Es ist souverän, nicht immer erreichbar zu sein
Im Frühjahr eröffnete der ehemalige Benediktinermönch Anselm Bilgri gemeinsam mit Nikolaus Birkl und Georg Reider die "Akademie der Muße". Achtsamkeit und Entschleunigung lernen die Teilnehmer in den Kursen und Vorträgen. Ingrid Weidner fragte Anselm Bilgri, ob Manager auch mal faulenzen sollten.
CW: Wie hat sich die "Akademie der Muße" inzwischen etabliert, und wer bucht Seminare bei Ihnen?
BILGRI: Es hat sich gut und vor allem ganz anders entwickelt als wir dachten, denn es kommen Firmen auf uns zu, die sich auf ihr Unternehmen zugeschnittene Seminare wünschen.
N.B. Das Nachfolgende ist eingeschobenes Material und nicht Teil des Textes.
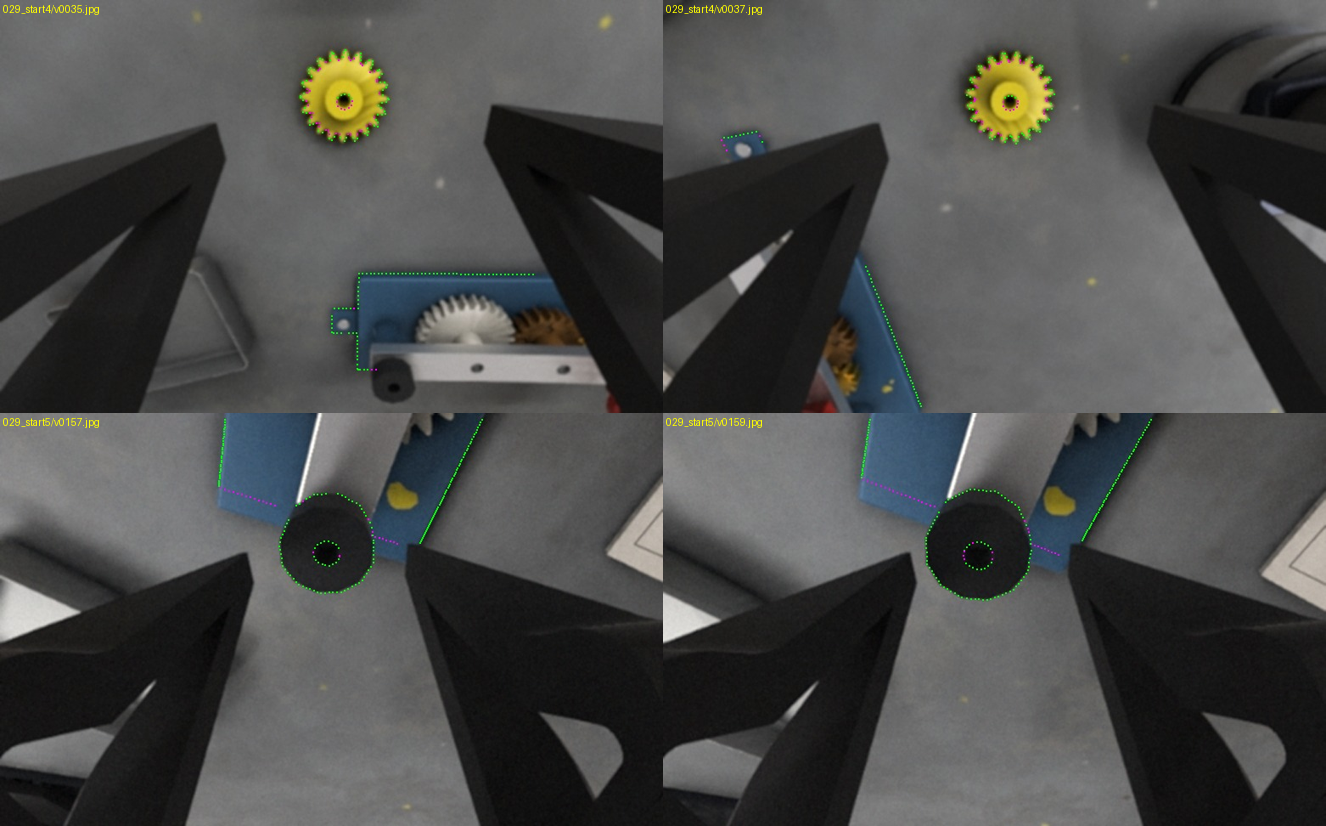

Wir haben auch schon für den Vorstand eines Unternehmens ein zweitägiges Einzeltraining konzipiert. Auch da ging es darum, Ruhephasen einzuplanen, Muße zu erlernen und sich nicht immer hetzen zu lassen.
CW: Was sind die häufigsten Fragen, mit denen die Teilnehmer zu Ihnen kommen?
BILGRI: Die meisten wünschen sich eine Entschleunigung ihres Arbeitsalltags und klagen über eine enorme Arbeitsverdichtung, denn sie müssen mehr in kürzerer Zeit schaffen, und das stresst viele. Wenn Unternehmen sagen, das Wertvollste sind ihre Mitarbeiter, dann sollten sie genau hinschauen, ob sie sie nicht ständig überfordern.
CW: Für Manager gehört "Gestresstsein" zum Standard-Repertoire, Sie aber sagen ihnen, dass sie das "Faulenzen lernen müssen". Weshalb?
BILGRI: Faulenzen passt nicht zu unserem hohen Arbeitsethos, wir müssen immer beschäftigt sein, das Handy klingelt ständig, und viele ziehen daraus ihr Selbstwertgefühl. Dagegen ist es souverän, nicht immer erreichbar zu sein oder seine E-Mails nur konzentriert in ein oder zwei Stunden am Tag zu beantworten. Wenn Führungskräfte Ruhe ausstrahlen und ihnen die Balance gelingt, nehmen sie die Mitarbeiter ganz anders wahr.
CW: Was raten Sie Hyperaktiven, denen Gelassenheit schwerfällt?
BILGRI: Ich empfehle, jeden Tag eine halbe Stunde nichts zu tun. In dieser Zeit sollten auch keine Pläne geschmiedet oder der Schreibtisch aufgeräumt werden. In den Seminaren üben wir dreimal pro Tag halbstündige Zen-Meditationen ein, also einfach nur still sitzen und an nichts denken. Das ist zwar anfangs ungewohnt, doch nach drei Tagen klappt es. Schön wäre es, wenn sich die Teilnehmer später in ihrem Arbeitsalltag wieder daran erinnern und solche Pausen einbauen.
CW: Was halten Sie von dem Modebegriff Work-Life-Balance?
BILGRI: Seine Balance finden ist wichtig für ein erfülltes Arbeitsleben, und Pausen gehören unbedingt dazu. Ob es Work-Life-Balance oder lateinisch ora et labora, also bete und arbeite, heißt, ist dabei egal. Anspannung und Entspannung sollten im Gleichgewicht sein, denn nur wenn beides ausgewogen ist, macht die Arbeit Freude.